Job Title: Machie Learning Engineer
Salary: $140,000 - $170,000
Location: Washington D.C (Hybrid/Remote)
My client is an expanding start-up who are pioneering the future of space weather intelligence. Their platform leverages cutting-edge science and advanced machine learning to create fully integrated solutions which enhance resilience and mitigate risks from the space environment.
They are currently seeking a talented Machine Learning Engineer to join their team and help develop ML models that turn complex data into actionable insights, driving the next generation of space-tech applications.
Key Responsibilities:
- Design and deploy machine learning models to analyze and interpret physics-based data, especially in the areas of space weather, satellite telemetry, and atmospheric dynamics.

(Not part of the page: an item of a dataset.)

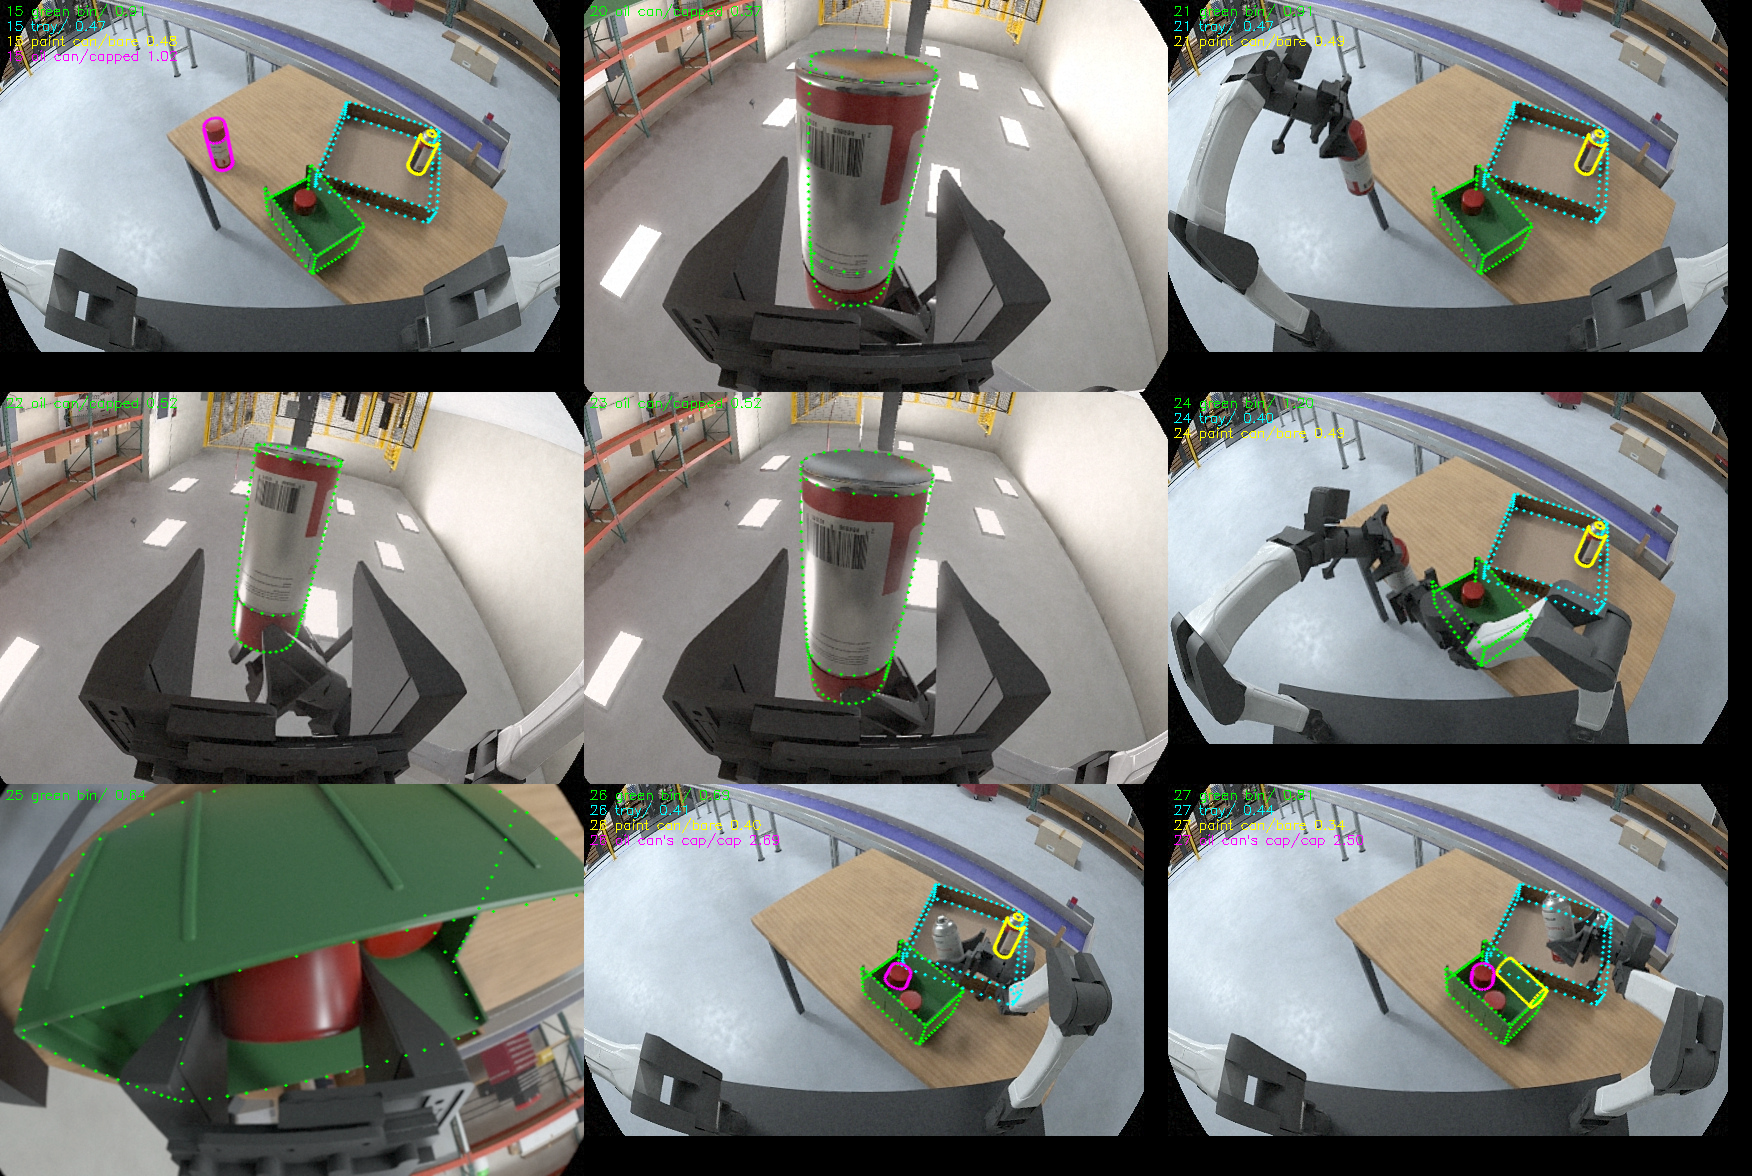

- Implement numerical modeling techniques to simulate physical systems, integrating these with ML approaches for enhanced predictive accuracy.
- Collaborate with cross-functional teams to understand project requirements and to translate complex, physics-based processes into ML solutions.
- Optimize model performance and scalability for deployment on cloud platforms (AWS).
- Implement data preprocessing, feature engineering, and data augmentation techniques to improve model accuracy.
- Build, maintain, and improve data pipelines, ensuring the seamless flow of data from ingestion to deployment.
- Monitor and evaluate model performance post-deployment, making updates as needed for continuous improvement.
- Ensure models adhere to security, privacy, and regulatory standards.
Qualifications:
- Proven experience in developing and deploying machine learning models using Keras, TensorFlow, PyTorch, Jax, or similar modern frameworks.
- Experience building numerical and ML models of physics-based systems with exposure to large datasets or distributed systems.
- Strong background in data science, including experience with data preprocessing, feature engineering, and model evaluation.
- Proficiency in cloud platforms (AWS) for deploying and scaling machine learning models.
- Familiarity with containerization tools like Docker for model deployment.
- Solid understanding of statistical methods, algorithms, and performance metrics used in machine learning.
- Strong problem-solving and communication skills, and the ability to work collaboratively in a fast-paced environment.
Preferred Qualifications:
- Background in physics, atmospheric science, aerospace, electrical engineering, or a related field
- Experience building Physics-Informed ML models (PINN, DeepOnet, FNO/AFNO) using frameworks such as DeepXDE or Modulus
- Knowledge of MLOps practices, including CI/CD for ML, model versioning, and automated monitoring. Experience putting ML models into production.
- Relevant certifications in cloud platforms or machine learning frameworks.
- Experience with real-time data processing (Spark, Flink, Dataflow, Kafka, Pulsar, etc.)
- Experience debugging and maintaining live production systems on Kubernetes.